Tratamiento en alteraciones extraglandulares.- Para las artralgias (dolor de articulaciones) solo se necesitará de reposo y un gramo de paracetamol cada 8 horas. Para artritis un antiinflamatorio no esteroideo como el ibuprofeno, glucocorticoides a dosis menores, antimaláricos y metotrexato.

Para afecciones pulmonares.- Acetilcisteína, prednisona, Glucocorticoides y beta-2, siendo éstos dos últimos para inhalarse en caso de que sea una afección crónica.

Afecciones hepáticas.- Prednisona, e incluso en casos crónicos se usará interferón y ribavirina.

Para el lupus cutáneo lo mejor son los antimaláricos y coricoides orales. Para el fenómeno de Raynaud, protección contra el frío, fármacos vasodilatadores. Iloprost o bosentán para casos isquémicos graves.
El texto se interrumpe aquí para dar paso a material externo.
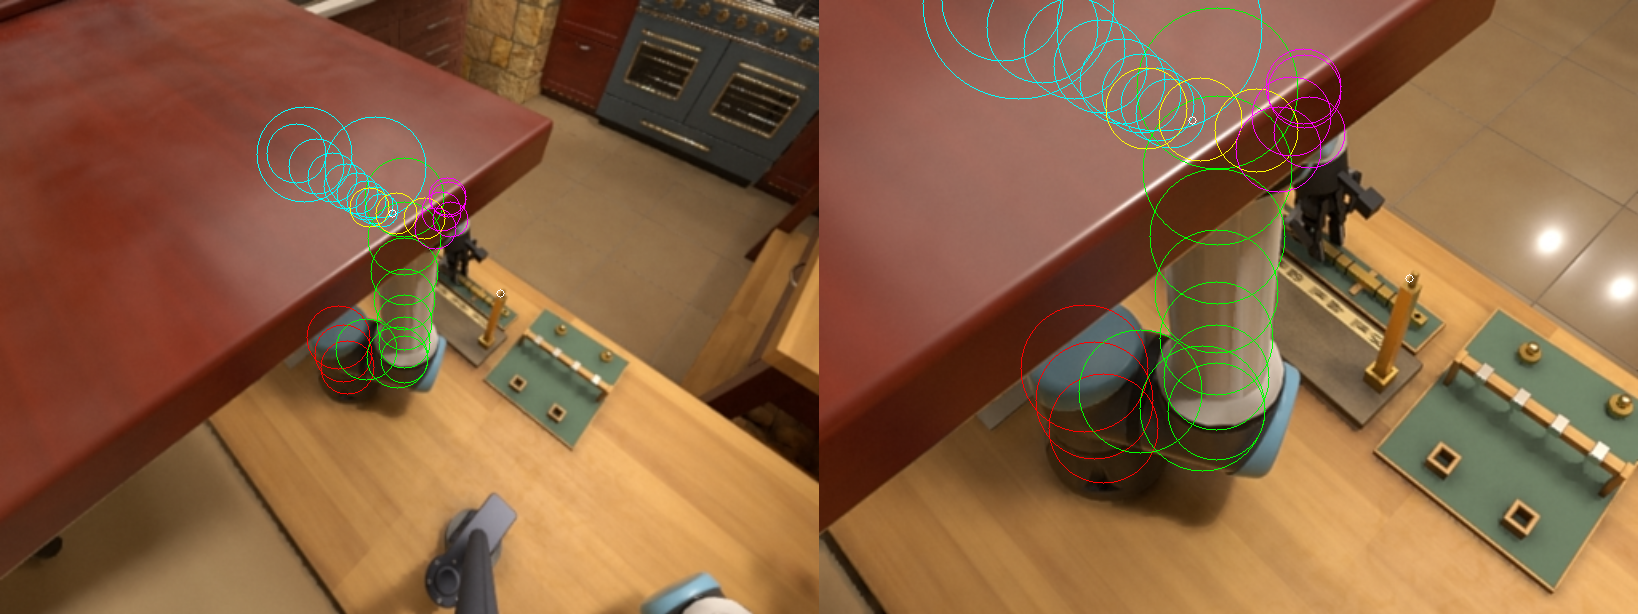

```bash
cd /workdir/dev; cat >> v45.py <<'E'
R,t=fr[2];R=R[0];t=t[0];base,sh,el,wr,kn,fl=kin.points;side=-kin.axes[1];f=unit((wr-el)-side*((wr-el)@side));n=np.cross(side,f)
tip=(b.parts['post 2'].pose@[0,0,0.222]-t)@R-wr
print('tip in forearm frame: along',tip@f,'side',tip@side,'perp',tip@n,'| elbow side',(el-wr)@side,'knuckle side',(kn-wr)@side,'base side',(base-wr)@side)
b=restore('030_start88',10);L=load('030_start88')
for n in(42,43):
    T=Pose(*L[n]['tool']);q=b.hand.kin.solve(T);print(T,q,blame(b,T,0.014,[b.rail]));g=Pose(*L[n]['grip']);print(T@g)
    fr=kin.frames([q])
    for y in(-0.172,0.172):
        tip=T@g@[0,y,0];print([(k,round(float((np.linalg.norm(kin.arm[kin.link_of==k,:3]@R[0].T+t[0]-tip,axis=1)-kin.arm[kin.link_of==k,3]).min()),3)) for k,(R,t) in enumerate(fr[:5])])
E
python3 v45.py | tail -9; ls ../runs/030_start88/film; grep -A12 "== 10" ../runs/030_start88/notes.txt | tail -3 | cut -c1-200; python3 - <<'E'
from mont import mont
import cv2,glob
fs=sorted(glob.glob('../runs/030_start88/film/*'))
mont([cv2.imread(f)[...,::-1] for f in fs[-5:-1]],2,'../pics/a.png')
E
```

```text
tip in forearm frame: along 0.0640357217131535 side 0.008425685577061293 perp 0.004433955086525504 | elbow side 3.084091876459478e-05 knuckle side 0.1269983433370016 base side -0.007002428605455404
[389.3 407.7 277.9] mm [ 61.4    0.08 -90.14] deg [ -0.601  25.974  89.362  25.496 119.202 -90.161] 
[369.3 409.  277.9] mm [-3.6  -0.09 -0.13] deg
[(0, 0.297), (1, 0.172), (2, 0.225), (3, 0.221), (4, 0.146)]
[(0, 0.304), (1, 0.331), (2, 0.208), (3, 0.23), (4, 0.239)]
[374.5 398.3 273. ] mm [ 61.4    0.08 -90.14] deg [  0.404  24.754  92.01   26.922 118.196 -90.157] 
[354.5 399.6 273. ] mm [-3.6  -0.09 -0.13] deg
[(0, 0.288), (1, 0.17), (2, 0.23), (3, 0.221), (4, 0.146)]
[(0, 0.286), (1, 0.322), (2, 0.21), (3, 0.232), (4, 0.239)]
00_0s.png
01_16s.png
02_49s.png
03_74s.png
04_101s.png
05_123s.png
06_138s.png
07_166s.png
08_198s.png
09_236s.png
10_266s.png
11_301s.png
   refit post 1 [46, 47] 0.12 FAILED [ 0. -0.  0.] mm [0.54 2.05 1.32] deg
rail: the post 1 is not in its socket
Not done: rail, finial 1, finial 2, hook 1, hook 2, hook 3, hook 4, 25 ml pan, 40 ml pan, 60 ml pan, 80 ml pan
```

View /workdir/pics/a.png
Afección del sistema nervioso, glucocorticoides orales, inmunodepresores, micofenolato. Afectación muscular, glucocorticoides, metotrexato, ciclofosfamida, aziotropina, entre otros. Afectación renal, reposición de iones, corticoides, o inmunodepresores.

Es esencial acudir con el especialista indicado en caso de que se presenten cualquiera de los síntomas antes mencionados, y a su vez no descartar métodos más simples pero efectivos, lo importante es tratar la enfermedad y sentirnos lo más aliviados posible.